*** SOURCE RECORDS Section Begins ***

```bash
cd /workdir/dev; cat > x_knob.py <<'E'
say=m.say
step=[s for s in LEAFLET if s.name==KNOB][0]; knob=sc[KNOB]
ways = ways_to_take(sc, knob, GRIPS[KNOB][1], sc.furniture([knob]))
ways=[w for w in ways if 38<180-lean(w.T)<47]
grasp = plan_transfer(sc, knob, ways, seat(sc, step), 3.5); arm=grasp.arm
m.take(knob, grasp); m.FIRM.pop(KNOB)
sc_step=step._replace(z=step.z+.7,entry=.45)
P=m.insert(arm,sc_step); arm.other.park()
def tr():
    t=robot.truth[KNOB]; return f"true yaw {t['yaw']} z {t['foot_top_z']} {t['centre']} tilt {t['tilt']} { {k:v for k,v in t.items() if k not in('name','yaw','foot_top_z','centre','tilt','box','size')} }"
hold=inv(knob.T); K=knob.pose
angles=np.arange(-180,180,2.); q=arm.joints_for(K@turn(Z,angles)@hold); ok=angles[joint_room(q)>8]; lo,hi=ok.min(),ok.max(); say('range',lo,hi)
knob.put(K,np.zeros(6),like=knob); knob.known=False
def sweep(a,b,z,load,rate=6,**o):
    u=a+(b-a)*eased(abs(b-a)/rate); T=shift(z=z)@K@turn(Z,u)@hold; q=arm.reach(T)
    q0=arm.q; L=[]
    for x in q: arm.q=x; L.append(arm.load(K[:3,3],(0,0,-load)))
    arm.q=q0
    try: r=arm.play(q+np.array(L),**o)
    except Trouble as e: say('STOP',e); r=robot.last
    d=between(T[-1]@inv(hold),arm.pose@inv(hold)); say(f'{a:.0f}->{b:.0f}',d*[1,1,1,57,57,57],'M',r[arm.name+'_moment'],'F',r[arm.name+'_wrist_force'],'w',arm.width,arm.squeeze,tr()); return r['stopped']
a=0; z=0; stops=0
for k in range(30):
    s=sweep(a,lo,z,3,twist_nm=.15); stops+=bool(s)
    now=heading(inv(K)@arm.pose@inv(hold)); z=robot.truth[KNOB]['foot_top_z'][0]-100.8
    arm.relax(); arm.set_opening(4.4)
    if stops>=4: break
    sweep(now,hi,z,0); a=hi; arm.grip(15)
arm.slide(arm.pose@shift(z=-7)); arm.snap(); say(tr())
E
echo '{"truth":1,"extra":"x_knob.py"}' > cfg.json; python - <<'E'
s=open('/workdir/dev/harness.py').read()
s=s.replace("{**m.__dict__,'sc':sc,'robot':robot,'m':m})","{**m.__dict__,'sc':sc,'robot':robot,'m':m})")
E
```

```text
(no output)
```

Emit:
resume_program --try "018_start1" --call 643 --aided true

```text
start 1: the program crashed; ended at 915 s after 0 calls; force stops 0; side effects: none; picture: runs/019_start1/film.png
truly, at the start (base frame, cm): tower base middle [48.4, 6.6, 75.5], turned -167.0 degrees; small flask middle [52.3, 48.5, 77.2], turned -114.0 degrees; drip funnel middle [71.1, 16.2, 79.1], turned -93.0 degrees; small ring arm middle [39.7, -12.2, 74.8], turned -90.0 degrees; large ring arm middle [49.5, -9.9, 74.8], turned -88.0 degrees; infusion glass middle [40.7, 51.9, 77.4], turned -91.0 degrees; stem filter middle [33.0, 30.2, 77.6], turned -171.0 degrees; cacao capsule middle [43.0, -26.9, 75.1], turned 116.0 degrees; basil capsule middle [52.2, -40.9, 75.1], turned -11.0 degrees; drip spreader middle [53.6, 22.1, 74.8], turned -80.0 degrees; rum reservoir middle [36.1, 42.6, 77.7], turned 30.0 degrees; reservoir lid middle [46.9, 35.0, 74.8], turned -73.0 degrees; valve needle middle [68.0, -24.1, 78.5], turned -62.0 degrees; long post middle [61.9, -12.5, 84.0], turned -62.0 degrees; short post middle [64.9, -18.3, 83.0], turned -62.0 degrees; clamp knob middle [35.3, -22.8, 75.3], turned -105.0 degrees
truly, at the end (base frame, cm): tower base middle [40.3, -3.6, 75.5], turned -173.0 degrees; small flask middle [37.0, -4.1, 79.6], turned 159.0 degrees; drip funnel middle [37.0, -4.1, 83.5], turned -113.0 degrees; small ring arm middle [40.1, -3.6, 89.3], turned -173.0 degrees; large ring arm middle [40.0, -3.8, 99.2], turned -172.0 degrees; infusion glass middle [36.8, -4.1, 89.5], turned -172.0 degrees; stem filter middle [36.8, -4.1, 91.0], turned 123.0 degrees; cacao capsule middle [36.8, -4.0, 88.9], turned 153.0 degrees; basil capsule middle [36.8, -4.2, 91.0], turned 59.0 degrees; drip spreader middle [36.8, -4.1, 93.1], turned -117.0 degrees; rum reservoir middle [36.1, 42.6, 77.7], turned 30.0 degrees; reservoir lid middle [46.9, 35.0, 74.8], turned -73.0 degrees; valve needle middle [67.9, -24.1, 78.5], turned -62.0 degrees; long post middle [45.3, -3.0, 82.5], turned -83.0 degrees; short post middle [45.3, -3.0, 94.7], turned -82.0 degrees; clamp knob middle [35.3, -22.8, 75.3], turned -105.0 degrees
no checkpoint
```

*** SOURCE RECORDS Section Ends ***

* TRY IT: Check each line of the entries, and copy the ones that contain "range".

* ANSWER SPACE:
angles=np.arange(-180,180,2.); q=arm.joints_for(K@turn(Z,angles)@hold); ok=angles[joint_room(q)>8]; lo,hi=ok.min(),ok.max(); say('range',lo,hi)
for k in range(30):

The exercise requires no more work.